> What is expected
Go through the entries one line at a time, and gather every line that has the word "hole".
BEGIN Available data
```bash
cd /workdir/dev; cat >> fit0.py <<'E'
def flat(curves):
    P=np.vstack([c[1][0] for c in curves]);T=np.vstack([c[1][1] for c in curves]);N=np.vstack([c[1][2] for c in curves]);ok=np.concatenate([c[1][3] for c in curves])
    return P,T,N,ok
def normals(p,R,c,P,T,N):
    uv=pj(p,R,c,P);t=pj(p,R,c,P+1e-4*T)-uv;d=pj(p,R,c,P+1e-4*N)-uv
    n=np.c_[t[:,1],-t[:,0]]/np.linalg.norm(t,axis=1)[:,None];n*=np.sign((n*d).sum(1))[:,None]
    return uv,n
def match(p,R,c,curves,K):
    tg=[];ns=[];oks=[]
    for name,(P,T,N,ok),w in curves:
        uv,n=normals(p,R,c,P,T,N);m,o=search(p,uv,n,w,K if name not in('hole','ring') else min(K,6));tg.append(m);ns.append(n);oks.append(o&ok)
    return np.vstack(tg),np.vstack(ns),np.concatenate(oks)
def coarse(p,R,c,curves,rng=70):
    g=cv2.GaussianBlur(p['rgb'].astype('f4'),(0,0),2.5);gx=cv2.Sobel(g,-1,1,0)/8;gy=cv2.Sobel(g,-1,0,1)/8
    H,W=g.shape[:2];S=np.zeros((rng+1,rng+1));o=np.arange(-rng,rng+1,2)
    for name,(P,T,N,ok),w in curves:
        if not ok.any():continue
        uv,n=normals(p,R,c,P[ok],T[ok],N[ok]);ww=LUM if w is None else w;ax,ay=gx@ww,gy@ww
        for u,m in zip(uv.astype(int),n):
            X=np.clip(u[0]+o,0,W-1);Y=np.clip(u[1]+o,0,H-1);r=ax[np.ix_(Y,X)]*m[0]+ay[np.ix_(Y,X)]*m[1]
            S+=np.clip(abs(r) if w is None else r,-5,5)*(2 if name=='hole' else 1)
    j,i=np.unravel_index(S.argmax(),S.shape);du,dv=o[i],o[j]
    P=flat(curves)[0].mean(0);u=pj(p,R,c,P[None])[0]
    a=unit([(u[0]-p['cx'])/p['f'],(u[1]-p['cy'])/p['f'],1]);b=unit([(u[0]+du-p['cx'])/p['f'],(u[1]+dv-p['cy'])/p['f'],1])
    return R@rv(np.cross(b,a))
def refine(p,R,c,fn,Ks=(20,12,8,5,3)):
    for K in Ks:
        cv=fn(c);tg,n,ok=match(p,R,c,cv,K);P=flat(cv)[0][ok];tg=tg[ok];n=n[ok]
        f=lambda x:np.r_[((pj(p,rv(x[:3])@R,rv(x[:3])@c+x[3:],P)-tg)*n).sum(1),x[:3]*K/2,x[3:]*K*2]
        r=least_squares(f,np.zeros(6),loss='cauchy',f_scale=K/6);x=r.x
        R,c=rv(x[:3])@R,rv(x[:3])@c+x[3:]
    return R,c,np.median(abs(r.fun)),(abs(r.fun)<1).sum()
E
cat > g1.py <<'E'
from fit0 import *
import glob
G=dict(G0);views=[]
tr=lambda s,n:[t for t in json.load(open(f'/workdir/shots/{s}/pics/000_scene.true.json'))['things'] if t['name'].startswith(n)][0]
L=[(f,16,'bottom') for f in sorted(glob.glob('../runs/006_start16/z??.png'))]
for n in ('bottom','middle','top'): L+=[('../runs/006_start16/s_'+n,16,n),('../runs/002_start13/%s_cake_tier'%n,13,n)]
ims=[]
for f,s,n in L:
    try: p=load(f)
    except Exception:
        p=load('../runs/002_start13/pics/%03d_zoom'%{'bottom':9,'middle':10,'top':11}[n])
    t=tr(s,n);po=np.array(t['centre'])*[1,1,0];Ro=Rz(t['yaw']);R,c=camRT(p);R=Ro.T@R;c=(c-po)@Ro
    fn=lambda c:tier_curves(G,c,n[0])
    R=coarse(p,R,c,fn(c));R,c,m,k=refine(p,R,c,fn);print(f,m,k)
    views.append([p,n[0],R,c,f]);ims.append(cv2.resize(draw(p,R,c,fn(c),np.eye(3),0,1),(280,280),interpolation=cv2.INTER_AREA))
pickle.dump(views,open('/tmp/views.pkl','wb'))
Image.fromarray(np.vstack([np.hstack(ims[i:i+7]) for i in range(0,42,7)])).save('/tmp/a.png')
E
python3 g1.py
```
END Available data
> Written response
        uv,n=normals(p,R,c,P,T,N);m,o=search(p,uv,n,w,K if name not in('hole','ring') else min(K,6));tg.append(m);ns.append(n);oks.append(o&ok)
            S+=np.clip(abs(r) if w is None else r,-5,5)*(2 if name=='hole' else 1)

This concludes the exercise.